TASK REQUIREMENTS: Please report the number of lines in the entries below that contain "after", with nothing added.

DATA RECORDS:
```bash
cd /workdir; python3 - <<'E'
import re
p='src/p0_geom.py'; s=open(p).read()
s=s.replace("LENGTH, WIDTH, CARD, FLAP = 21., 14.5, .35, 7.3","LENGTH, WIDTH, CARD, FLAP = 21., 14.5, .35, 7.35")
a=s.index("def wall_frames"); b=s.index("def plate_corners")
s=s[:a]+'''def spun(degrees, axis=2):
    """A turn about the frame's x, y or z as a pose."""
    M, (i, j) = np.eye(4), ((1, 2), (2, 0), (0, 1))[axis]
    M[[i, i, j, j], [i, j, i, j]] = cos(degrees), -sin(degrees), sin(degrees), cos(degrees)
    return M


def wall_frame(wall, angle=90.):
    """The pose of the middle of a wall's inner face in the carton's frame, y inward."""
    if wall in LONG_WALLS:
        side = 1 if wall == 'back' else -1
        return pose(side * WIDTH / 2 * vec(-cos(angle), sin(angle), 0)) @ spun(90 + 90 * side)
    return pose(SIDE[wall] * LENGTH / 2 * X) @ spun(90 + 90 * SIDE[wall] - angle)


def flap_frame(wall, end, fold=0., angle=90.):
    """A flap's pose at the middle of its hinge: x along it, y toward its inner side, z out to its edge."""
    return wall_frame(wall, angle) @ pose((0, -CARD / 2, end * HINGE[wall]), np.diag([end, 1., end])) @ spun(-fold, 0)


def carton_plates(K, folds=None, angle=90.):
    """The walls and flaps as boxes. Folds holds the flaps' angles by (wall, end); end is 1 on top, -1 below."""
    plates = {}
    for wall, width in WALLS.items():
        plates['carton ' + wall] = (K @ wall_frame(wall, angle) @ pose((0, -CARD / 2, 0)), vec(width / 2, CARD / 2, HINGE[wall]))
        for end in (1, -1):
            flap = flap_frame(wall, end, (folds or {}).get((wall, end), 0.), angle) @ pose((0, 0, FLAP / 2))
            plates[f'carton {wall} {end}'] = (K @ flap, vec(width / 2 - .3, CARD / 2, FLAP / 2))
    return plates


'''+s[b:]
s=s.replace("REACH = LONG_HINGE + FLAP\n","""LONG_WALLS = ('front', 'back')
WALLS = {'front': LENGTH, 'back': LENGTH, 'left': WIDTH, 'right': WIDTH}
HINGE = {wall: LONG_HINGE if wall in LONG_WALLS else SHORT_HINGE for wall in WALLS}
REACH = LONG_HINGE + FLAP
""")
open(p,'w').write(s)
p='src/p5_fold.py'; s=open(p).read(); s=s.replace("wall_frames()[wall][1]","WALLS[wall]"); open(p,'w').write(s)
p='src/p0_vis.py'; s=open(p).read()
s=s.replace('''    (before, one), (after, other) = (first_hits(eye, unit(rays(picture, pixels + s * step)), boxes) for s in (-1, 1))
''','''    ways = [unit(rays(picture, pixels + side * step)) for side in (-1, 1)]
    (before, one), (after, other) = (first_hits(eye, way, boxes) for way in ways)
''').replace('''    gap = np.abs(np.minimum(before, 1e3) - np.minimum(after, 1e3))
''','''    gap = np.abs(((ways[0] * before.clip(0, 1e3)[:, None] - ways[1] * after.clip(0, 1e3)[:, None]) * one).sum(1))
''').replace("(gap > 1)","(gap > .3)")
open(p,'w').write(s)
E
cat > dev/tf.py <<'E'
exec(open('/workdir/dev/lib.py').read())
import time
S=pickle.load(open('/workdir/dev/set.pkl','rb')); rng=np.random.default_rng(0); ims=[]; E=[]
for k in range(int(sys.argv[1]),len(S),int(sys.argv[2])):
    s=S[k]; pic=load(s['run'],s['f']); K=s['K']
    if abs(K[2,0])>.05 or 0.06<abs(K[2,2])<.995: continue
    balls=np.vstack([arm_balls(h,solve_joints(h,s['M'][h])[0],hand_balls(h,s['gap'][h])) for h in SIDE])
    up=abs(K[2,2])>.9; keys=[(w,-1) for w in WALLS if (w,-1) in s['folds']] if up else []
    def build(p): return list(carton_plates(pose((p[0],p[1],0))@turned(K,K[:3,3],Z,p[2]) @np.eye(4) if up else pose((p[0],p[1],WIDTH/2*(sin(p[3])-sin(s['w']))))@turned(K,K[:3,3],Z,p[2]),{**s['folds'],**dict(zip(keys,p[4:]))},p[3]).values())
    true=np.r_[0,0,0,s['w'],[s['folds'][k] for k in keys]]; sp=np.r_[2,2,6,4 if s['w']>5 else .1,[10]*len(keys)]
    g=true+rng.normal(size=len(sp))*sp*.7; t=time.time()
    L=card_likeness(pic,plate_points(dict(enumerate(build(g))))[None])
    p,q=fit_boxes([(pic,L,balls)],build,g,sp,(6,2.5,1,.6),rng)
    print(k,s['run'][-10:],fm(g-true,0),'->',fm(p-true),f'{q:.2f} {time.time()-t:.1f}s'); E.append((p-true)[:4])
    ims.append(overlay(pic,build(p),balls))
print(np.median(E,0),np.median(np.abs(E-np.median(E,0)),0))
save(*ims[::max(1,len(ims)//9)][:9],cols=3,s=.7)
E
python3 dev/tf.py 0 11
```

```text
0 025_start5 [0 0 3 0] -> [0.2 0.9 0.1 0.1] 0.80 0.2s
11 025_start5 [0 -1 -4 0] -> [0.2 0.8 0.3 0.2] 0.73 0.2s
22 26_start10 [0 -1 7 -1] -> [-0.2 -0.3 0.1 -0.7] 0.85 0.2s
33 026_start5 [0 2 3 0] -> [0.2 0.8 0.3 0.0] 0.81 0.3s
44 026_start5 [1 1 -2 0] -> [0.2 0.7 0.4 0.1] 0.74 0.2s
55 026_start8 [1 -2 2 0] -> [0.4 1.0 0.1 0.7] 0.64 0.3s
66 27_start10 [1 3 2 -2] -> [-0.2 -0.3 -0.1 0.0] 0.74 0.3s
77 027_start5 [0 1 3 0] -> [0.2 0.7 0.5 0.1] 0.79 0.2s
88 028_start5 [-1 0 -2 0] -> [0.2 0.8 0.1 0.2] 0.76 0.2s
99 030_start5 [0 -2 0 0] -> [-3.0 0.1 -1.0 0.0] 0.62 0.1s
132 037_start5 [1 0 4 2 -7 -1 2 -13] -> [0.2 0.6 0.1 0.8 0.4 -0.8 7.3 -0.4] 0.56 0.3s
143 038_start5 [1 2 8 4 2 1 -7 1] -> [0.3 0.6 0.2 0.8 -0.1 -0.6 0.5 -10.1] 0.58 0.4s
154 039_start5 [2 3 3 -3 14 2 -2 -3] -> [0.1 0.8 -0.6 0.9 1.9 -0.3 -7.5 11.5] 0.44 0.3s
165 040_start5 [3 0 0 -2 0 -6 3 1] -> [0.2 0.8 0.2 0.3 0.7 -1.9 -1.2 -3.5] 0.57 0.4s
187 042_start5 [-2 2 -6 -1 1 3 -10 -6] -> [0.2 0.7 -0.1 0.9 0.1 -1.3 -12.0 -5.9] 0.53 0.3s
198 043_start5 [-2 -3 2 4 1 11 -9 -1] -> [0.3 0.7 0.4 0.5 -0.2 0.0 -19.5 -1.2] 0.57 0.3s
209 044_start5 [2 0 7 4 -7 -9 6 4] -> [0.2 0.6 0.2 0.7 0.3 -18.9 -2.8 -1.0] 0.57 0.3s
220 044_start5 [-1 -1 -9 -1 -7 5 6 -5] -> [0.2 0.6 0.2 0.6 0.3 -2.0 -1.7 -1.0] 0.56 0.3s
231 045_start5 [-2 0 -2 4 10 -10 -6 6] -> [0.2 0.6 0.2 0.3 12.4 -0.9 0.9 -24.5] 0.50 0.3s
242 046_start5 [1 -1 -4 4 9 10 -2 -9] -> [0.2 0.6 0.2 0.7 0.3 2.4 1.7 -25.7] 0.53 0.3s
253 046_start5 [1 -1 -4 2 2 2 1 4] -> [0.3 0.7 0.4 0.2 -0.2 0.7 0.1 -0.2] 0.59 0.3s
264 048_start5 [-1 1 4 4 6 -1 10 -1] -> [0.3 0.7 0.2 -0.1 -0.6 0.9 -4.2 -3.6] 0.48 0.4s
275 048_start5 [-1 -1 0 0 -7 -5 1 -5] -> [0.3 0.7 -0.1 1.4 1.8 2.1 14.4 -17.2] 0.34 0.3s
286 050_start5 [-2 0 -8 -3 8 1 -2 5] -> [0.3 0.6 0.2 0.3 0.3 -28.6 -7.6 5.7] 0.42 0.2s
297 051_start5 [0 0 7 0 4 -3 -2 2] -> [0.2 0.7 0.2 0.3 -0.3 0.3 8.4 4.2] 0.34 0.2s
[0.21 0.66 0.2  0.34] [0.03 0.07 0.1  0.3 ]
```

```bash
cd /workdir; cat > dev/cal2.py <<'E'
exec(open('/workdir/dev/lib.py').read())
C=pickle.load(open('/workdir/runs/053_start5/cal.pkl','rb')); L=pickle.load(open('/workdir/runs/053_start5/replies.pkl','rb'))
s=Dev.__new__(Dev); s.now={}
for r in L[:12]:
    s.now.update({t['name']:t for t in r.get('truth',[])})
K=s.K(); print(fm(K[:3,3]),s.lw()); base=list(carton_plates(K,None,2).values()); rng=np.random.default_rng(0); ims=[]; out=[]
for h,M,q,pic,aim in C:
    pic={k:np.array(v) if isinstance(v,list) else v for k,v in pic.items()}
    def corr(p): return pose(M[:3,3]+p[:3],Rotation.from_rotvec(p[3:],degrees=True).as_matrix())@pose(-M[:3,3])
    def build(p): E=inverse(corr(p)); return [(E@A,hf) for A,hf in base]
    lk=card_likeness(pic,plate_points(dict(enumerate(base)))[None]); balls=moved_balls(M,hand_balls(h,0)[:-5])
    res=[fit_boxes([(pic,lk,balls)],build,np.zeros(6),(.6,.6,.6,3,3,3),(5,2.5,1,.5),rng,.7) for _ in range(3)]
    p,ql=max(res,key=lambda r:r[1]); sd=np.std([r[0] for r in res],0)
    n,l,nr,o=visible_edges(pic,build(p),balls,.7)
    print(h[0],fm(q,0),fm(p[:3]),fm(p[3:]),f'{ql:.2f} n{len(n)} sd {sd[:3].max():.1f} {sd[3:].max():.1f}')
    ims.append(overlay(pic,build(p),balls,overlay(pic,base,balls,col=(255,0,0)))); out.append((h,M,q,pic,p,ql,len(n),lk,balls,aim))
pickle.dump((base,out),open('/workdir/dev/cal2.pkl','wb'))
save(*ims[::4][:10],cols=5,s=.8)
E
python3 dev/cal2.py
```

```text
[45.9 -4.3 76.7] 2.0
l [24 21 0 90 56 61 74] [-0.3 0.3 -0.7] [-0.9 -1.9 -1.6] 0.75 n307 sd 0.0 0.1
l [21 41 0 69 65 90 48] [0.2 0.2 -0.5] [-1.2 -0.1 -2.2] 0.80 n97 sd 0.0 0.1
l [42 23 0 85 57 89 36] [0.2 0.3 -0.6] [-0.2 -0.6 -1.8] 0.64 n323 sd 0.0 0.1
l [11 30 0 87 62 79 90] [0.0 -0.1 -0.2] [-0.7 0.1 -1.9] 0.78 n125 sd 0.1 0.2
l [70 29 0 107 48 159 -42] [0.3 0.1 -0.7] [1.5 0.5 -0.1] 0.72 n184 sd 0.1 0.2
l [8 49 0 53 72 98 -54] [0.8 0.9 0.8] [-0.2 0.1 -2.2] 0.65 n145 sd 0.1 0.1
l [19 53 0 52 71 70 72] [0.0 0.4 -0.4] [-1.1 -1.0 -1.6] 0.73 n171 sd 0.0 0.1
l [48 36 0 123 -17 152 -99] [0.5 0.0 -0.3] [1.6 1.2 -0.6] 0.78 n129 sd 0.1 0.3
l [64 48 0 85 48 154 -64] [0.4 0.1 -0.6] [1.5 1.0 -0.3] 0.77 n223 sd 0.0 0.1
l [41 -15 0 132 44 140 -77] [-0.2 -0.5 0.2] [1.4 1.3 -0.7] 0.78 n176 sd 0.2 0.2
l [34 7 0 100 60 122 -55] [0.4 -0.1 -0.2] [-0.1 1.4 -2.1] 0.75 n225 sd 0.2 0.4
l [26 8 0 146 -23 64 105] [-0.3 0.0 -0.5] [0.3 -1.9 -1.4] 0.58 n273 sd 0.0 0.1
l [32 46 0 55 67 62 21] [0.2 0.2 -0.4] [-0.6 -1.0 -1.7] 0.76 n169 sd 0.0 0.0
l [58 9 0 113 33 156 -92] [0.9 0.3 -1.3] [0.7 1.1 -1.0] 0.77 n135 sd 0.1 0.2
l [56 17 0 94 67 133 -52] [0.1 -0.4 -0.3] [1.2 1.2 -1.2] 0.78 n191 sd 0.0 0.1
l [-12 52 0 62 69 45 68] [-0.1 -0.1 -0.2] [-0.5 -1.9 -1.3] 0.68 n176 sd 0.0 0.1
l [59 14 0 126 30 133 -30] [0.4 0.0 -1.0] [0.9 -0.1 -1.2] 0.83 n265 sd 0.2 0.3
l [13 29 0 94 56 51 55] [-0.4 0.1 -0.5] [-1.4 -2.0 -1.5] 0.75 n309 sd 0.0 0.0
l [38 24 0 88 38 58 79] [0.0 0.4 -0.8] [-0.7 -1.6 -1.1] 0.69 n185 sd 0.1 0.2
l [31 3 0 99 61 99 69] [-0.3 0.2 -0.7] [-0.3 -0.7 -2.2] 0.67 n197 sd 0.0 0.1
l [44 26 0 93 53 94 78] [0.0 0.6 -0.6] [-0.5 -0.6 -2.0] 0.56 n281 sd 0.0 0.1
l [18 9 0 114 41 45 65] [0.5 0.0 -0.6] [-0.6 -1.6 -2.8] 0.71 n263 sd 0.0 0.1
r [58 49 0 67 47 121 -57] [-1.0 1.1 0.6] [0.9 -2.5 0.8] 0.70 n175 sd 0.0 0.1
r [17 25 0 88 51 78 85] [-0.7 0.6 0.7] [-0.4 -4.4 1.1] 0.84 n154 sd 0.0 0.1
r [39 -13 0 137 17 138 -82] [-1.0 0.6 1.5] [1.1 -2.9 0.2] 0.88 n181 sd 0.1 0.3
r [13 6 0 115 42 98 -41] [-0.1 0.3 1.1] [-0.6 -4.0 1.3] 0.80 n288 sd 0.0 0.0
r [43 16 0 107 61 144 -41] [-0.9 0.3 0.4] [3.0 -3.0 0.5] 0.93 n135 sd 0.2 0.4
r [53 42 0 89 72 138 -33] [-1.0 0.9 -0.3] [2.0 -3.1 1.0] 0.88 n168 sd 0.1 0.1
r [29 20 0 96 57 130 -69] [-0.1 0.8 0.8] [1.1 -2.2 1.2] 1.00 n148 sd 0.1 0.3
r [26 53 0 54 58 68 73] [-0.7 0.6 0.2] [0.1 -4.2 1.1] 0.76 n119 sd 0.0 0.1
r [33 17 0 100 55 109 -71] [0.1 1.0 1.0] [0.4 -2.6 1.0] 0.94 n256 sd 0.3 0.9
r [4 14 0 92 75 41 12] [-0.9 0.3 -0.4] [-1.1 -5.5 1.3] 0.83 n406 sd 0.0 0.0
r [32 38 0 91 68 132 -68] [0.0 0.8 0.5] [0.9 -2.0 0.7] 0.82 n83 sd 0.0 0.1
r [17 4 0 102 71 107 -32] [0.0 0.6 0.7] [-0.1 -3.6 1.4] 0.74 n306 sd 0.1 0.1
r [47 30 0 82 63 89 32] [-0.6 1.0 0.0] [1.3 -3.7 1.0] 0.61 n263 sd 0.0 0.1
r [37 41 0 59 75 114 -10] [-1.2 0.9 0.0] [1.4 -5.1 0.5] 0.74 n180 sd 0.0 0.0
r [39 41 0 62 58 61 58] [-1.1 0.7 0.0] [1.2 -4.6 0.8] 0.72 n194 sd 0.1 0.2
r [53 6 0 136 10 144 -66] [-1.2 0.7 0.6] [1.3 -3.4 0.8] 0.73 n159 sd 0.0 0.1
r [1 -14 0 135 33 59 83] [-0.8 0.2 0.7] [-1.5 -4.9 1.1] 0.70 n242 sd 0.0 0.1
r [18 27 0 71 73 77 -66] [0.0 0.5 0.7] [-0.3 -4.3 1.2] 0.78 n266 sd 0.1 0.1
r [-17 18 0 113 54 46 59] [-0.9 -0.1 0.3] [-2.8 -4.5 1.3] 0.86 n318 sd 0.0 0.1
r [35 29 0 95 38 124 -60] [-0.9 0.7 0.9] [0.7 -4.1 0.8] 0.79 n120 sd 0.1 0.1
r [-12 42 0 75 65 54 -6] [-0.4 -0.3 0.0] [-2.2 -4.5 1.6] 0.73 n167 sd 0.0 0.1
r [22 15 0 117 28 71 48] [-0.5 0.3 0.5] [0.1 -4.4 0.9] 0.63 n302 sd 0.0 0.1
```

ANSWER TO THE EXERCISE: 4